Bu iyimser hava paralelinde, Türkiye’nin Moskova Büyükelçisi Aydın Sezgin’in, “Karşılıklı olarak gerçekleşen bu ziyaretler, siyasi ilişkilerin ulaştığı seviyenin bir işareti. Ekonomik ve ticari ilişkiler ise Türkiye-Rusya arasındaki ilişkilerin esas güç kaynağını oluşturuyor. (…) Beşeri ve kültürel alandaki ilişkilerimiz de giderek güçleniyor" şeklindeki açıklaması, iki tarafın da, dünyanın yeniden şekillendiği bir dönemde, komşuluk ilişkilerine özen gösterdiklerinin bir işareti olarak değerlendiriliyor. Nitekim, önceki gün gerçekleştirilen Putin-Erdoğan zirvesi sonrası yapılan açıklamalar da oldukça iyimser bir hava yansıtıyordu.
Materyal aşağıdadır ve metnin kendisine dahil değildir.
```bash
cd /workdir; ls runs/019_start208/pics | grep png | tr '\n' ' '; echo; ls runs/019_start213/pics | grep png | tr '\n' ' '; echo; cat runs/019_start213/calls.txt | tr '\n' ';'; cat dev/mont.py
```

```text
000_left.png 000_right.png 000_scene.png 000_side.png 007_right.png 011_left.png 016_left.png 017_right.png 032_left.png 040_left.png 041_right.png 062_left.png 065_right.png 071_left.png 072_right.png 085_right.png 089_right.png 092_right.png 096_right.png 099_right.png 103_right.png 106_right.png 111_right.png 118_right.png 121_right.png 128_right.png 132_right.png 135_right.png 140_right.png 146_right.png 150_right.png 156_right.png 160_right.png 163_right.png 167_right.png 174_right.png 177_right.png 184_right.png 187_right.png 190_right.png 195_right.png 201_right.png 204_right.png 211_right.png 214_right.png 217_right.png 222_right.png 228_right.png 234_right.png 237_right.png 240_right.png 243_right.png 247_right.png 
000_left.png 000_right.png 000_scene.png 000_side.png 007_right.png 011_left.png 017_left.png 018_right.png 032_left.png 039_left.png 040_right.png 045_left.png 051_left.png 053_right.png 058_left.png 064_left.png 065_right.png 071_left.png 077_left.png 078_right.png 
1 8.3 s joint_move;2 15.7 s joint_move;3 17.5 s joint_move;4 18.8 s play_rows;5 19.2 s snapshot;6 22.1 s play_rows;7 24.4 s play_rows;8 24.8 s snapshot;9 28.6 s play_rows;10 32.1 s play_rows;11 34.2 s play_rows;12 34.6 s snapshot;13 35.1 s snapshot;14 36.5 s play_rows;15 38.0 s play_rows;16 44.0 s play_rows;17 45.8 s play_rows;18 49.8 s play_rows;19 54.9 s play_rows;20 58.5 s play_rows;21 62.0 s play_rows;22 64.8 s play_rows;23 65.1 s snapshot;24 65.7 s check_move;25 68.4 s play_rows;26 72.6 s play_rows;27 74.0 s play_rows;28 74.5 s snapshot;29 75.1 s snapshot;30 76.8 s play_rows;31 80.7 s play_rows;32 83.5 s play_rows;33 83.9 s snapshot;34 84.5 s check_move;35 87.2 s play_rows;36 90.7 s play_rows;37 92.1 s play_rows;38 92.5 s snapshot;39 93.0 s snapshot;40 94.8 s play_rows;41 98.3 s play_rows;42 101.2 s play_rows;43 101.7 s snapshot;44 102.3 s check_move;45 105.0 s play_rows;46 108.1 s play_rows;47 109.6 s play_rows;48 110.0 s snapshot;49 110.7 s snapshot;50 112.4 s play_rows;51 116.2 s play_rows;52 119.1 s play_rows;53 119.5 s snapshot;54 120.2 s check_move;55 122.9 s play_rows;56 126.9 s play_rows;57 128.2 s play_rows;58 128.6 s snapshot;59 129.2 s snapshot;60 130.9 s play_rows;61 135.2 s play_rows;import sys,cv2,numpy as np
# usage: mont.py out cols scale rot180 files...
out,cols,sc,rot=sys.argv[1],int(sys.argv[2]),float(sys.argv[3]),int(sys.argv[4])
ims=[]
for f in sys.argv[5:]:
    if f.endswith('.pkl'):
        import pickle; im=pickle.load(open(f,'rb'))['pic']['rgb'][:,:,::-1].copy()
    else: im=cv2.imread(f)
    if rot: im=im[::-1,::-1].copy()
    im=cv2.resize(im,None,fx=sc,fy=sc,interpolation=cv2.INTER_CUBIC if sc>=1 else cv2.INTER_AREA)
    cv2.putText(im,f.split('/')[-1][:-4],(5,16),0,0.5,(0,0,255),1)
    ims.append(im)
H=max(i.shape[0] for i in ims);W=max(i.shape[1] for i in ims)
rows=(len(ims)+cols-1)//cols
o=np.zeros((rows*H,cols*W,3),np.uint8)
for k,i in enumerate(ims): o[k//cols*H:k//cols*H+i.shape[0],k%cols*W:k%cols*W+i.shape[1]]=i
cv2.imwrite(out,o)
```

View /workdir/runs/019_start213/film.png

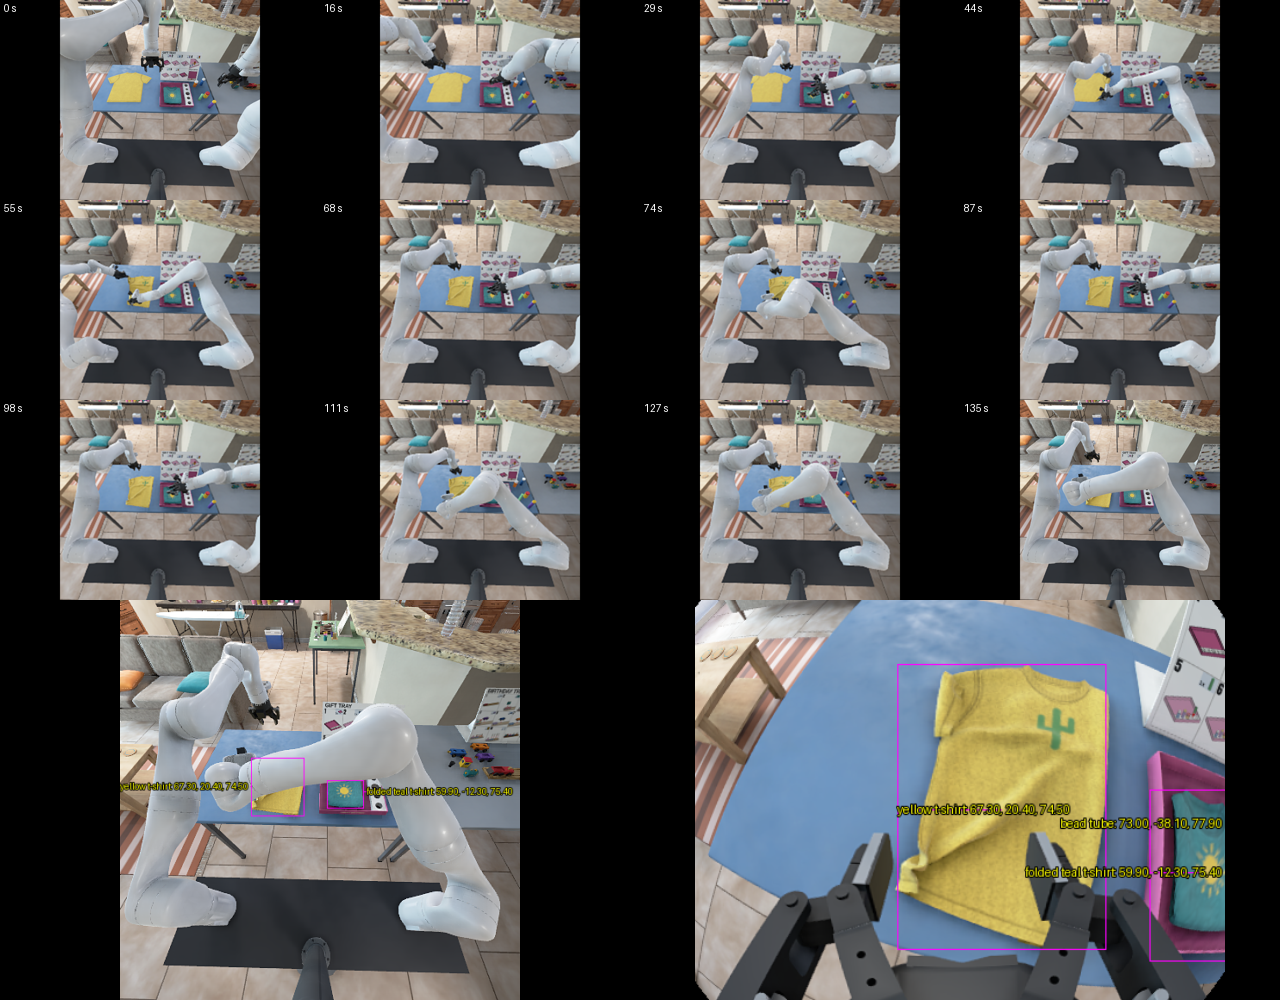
Putin, “Suriye konusunda Türkiye ile aynı görüşteyiz, Şam’ın avukatı değiliz” derken, Başbakan Erdoğan da, “Rusya ile aramızda diyalog stratejik perspektifin doğal bir sonucudur” diyordu. Bu diplomatik söylemlerin arkasındaki gerçekleri görebilmek, ancak günümüzde bölgedeki gelişmelerin tarihi perspektifini incelemekle mümkündür. Bölgemizde, yeni dünya düzeni bağlamında köklü bir değişim ve dönüşüm ve buna bağlı olarak, III.Dünya Savaşı görünümlü bir bir küresel liderlik savaşı yaşanmaktadır. Türkiye de Rusya da bölgemizde yaşanmakta olan gelişmelerden olumsuz yönde etkilenmemek için çok dikkatli adımlar atmak zorunda olduklarının bilincindedir.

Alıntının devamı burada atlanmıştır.